Throughout her career, Briggs said she has worked almost entirely in transportation. She said investing in alternate modes of transportation will help achieve the city’s goal of reaching carbon neutrality by 2030 through the A2Zero plan, which was launched March 30.
Briggs also talked about the coronavirus. She said citizens will be facing financial distress due to the pandemic long after the outbreak dies down.
“Evictions have been put off for now, but I’m really worried for when this stay-at-home order gets lifted. We’ll see hundreds and hundreds of folks evicted across our community,” Briggs said. “I think that’s something that our city council needs to be working on.”
Dan Michniewicz, Democrat for Ward 5
Michniewicz, who is a baker at Zingerman’s Bakehouse, said he is currently furloughed from his job baking bread.

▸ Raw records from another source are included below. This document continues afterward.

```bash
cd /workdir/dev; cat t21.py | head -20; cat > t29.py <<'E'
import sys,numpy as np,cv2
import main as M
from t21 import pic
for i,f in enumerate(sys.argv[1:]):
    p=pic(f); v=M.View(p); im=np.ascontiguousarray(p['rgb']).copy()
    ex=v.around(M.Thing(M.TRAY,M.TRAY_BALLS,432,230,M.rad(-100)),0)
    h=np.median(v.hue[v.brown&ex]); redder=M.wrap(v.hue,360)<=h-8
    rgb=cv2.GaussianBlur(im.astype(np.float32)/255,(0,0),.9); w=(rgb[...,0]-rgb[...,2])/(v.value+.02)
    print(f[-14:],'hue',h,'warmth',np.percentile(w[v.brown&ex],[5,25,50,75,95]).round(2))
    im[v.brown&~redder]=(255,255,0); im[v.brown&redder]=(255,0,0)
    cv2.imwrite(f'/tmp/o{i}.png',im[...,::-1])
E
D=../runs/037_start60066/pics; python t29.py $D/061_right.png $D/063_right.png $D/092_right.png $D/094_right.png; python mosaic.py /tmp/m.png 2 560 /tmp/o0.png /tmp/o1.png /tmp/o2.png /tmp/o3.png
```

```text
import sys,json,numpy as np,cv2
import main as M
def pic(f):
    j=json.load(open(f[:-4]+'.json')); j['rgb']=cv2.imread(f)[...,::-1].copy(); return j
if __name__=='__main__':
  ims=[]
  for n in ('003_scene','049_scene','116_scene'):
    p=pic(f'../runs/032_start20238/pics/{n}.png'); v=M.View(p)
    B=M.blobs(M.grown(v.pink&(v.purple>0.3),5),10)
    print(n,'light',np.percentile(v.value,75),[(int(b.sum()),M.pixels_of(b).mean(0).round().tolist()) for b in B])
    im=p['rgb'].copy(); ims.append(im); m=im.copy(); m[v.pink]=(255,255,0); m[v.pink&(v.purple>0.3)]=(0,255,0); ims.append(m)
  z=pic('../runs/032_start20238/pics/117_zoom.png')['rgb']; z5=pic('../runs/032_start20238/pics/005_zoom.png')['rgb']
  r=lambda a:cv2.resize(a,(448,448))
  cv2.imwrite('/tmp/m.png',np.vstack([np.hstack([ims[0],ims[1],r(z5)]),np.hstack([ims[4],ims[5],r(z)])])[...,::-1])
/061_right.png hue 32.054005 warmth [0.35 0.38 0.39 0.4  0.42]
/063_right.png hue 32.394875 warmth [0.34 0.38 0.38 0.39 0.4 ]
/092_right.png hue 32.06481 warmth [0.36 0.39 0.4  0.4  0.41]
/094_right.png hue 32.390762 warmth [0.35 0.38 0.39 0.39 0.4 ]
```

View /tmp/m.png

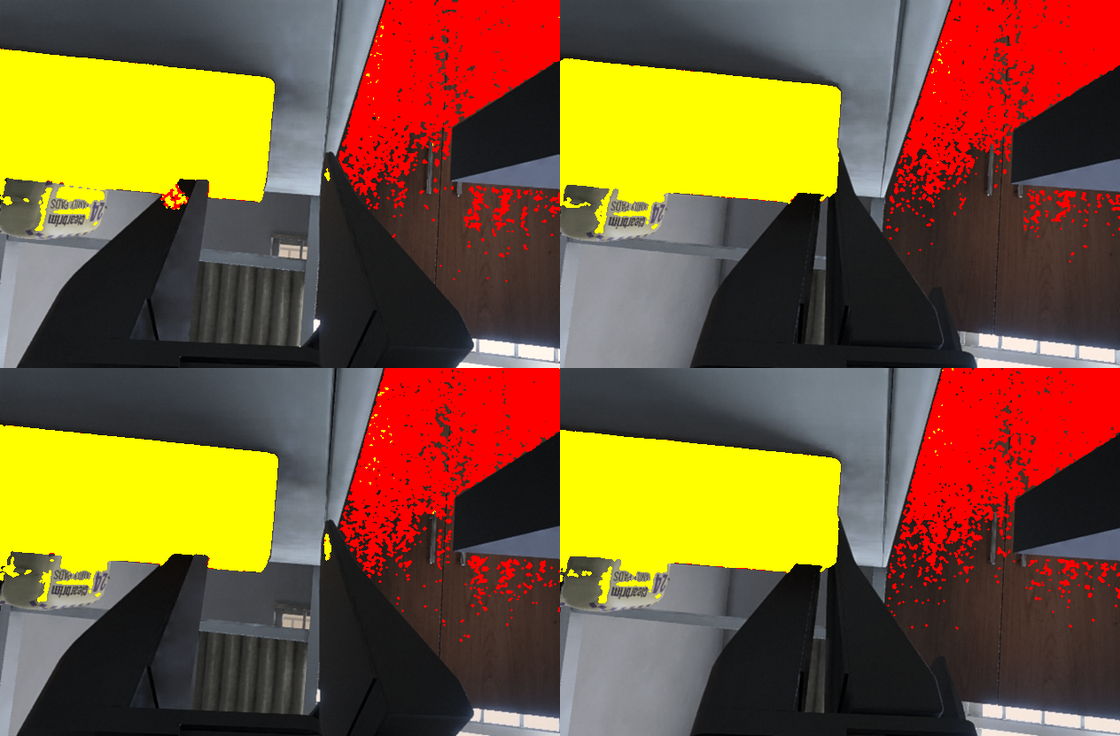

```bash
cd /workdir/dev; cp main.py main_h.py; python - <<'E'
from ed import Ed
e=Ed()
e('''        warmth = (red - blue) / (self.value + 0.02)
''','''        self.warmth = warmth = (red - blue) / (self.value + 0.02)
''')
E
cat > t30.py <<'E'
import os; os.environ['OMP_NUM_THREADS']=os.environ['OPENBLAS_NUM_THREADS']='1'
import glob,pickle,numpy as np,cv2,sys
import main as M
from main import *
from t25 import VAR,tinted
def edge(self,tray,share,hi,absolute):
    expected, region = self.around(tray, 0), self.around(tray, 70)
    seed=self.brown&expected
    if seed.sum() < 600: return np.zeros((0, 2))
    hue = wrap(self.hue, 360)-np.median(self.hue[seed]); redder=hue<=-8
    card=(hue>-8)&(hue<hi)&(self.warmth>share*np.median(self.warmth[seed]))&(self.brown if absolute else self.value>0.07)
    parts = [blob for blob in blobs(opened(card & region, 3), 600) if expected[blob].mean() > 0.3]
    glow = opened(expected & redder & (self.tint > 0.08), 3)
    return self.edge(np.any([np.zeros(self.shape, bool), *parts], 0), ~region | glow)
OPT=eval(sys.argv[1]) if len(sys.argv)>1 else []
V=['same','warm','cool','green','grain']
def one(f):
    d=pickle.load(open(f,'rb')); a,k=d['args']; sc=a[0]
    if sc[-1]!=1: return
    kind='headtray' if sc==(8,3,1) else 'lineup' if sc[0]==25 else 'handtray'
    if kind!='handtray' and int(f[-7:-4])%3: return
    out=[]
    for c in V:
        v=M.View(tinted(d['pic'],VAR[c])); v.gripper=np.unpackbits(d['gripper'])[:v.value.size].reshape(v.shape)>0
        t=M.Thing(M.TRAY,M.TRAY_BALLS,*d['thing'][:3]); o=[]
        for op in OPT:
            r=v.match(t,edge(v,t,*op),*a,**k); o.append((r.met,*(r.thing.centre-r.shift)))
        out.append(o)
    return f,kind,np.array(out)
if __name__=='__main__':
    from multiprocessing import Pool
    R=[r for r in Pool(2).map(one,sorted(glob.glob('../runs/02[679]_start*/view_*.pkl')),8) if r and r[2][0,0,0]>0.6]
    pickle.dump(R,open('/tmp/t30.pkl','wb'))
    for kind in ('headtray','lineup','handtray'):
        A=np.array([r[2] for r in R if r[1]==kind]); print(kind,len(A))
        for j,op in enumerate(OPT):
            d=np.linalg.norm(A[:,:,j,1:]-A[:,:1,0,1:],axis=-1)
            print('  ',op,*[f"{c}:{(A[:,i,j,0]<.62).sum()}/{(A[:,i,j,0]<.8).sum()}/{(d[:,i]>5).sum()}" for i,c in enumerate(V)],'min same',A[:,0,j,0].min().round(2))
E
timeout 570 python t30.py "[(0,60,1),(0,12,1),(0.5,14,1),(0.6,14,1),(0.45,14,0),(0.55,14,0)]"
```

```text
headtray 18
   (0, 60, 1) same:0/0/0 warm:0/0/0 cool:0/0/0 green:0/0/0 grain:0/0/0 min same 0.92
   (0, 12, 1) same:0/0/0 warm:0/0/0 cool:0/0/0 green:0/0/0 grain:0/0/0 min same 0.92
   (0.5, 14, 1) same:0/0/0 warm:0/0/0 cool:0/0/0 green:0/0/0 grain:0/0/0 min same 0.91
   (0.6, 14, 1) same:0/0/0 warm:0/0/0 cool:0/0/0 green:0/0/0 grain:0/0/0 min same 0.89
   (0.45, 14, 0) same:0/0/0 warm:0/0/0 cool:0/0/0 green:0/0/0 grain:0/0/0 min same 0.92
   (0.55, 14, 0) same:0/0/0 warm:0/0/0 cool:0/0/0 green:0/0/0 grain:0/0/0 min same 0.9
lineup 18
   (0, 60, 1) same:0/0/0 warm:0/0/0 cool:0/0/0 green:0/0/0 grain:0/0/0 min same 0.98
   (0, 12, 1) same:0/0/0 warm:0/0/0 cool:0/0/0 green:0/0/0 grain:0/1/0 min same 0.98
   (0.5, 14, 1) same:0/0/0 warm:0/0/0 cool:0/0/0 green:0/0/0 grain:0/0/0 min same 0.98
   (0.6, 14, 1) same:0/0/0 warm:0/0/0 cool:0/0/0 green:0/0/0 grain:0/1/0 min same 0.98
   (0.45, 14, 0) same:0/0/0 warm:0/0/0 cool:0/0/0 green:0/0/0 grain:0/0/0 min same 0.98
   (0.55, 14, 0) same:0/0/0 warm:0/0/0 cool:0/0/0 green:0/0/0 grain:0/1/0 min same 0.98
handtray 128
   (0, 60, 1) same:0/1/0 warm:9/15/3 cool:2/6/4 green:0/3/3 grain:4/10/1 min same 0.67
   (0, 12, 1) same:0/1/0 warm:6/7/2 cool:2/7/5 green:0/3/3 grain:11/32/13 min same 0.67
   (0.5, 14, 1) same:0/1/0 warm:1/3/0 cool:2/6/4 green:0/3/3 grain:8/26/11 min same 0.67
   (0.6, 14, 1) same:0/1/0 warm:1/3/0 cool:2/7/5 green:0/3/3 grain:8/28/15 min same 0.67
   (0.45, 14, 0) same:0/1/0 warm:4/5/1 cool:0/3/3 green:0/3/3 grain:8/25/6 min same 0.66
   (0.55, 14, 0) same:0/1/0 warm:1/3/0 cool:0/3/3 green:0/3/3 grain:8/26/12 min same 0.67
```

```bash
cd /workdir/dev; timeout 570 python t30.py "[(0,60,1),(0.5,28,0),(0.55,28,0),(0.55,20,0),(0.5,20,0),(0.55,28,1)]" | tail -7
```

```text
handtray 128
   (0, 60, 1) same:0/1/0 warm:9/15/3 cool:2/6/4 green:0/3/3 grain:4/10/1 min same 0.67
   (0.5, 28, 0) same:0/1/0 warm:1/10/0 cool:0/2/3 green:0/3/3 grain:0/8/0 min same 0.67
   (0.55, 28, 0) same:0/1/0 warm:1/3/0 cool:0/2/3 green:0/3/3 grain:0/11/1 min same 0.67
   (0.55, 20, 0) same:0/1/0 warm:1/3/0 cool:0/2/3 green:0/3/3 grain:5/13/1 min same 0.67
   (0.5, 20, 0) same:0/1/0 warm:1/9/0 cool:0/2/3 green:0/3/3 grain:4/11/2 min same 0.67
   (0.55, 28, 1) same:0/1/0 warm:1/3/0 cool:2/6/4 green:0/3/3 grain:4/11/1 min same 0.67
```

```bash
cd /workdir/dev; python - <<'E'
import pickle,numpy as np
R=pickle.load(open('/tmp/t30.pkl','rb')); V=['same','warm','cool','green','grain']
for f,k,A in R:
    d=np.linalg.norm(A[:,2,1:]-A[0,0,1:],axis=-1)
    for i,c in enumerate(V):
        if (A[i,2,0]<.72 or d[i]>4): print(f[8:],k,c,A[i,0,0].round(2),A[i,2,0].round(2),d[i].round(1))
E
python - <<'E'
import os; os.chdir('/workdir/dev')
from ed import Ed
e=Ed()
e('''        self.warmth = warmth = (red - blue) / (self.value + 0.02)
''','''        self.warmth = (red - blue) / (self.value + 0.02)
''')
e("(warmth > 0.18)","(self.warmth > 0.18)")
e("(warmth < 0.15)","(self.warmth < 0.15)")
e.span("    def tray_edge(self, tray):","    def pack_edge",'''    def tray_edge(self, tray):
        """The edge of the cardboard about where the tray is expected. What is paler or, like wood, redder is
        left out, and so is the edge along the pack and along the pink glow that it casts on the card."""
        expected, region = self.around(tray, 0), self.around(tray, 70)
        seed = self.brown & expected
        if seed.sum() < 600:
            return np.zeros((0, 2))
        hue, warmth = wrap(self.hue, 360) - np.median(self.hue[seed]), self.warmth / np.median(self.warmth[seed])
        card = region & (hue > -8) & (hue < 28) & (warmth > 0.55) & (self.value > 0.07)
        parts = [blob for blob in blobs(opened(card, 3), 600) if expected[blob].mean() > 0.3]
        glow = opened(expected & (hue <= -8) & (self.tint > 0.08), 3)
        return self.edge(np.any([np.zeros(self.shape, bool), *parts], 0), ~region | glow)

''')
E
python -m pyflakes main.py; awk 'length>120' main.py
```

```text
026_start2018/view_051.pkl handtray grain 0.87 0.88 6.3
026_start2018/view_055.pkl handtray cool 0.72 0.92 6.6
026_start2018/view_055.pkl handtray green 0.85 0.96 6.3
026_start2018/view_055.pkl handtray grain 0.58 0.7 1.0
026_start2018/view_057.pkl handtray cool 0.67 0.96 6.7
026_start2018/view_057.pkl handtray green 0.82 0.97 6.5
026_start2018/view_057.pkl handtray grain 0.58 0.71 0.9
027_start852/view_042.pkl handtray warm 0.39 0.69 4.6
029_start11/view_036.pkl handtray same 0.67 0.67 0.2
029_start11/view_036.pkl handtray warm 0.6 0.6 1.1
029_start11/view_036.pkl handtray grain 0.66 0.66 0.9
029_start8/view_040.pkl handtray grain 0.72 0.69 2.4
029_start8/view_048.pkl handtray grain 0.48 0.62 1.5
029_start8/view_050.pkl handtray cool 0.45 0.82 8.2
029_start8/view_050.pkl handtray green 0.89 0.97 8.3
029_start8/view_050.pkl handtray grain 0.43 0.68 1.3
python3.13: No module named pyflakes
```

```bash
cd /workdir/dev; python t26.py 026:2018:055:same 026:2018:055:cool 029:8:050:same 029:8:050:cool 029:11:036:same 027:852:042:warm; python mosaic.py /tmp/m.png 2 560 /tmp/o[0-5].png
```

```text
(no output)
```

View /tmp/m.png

He said he has made a living working in restaurants, delis and kitchens since living in Ann Arbor.
“There’s 84,000 people who commute to Ann Arbor every day, and don’t you think some of them would like to live in Ann Arbor?” Michniewicz said. “And I say to that, well, I work with these people. I organize politically with people of this economic stature. And we can do a better job of advocating for our own interests and advancing our own causes than our current political leadership can.”
Michniewicz said his platform focuses on ecological action and economic inequality. Michniewicz also placed an emphasis on housing in Ann Arbor and making sure that all of the land is used to its full potential.
“I’m going to prioritize the creation of social housing like we see through the Ann Arbor Housing Commission,” Michniewicz said. “I’m somewhat pleased with the route that the current city council is taking by looking at things like surface-level parking lot property that we already own, and figuring out how we can maximize the amount of affordable housing that we put on those lots.”
A forum for candidates from Wards 1, 2 and 3 will be held at 2:30 p.m. on Thursday and will be broadcast on the CTN Network. Elections for city council candidates will be held Aug. 4 along with other statewide races.